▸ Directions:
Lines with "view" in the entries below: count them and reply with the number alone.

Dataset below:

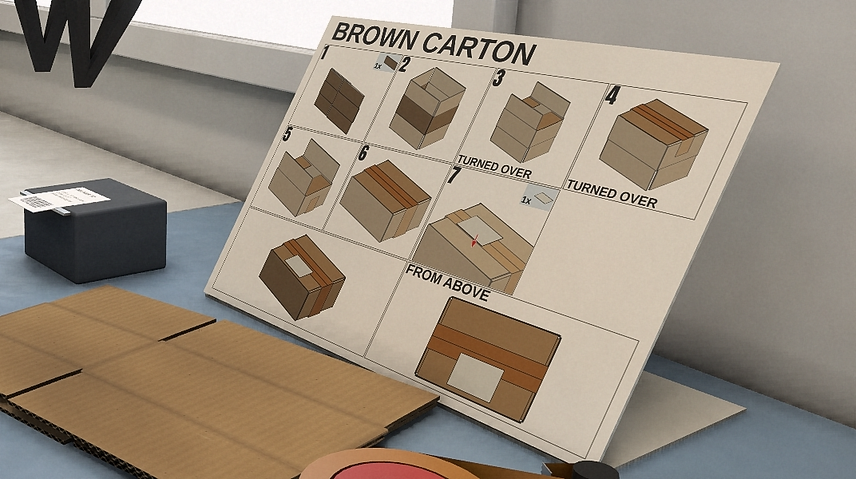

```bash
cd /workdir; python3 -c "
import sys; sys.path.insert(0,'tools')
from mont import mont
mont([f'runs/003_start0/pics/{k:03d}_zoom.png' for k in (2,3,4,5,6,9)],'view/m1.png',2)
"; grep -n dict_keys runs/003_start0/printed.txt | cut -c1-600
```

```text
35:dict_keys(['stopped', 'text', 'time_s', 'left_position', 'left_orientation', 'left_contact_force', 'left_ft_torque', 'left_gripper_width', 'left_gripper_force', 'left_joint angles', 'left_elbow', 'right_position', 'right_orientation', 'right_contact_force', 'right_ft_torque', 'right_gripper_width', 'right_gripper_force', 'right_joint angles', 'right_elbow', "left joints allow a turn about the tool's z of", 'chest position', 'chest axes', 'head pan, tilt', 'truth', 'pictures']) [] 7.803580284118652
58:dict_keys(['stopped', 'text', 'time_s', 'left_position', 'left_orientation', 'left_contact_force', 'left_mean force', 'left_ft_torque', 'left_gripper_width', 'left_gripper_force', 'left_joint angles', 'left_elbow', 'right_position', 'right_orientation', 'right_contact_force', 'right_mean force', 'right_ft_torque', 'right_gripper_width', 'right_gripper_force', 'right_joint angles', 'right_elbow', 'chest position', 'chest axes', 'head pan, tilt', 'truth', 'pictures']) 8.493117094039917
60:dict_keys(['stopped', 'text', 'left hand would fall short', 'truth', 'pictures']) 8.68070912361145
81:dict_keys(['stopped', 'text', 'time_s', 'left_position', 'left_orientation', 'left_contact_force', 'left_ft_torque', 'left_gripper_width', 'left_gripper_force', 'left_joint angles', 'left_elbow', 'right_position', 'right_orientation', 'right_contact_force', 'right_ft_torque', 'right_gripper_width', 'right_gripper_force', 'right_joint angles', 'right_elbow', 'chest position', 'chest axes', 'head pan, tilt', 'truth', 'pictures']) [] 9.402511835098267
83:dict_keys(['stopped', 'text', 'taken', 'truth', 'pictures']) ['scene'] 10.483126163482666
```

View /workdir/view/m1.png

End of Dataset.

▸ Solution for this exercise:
2